ただ、非常に面白いのは齧歯目(図1)や兎形目(図2)では鼻骨の側面に接するのは前顎骨だけで、上から前顎骨が接し癒合する。この二つの目orderの動物たちの前顎骨は他の動物の骨(例えば鼻骨の幅や長さ)の割合に比べると大きい。口吻部分が前顎骨と鼻骨だけからできている。
図1. スワヒリ名Buku Cricetomys gambianus
図2. カイウサギOryctolagus cuniculus
この前顎骨が大きな原因は両目とも切歯が無根で伸び続けるため、上の切歯の根は上顎骨に接するところまで伸びている。
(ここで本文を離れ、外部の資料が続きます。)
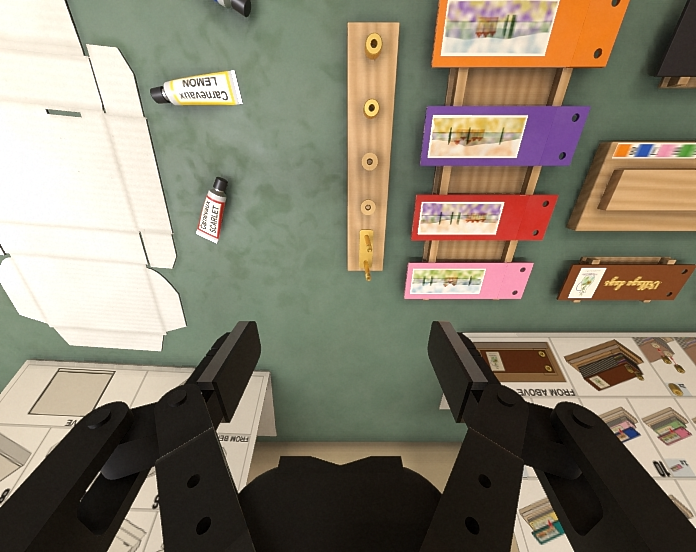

このことは前顎骨が鼻骨側壁と全面的に接するのは、前顎骨から出る切歯が無根の切歯であることと関係するだろう。そう考えると無根の切歯を持つ霊長目アイアイDaubentonia madagascariensisや長鼻目ゾウ科Elephantidaeなどの前顎骨も齧歯目や兎形のように鼻骨側壁に癒着するのだろう。っとすると北極海に生息するイッカクMonodon monocerosの前顎骨も同じだ!
無根の切歯が前顎骨を大きくしているのだ。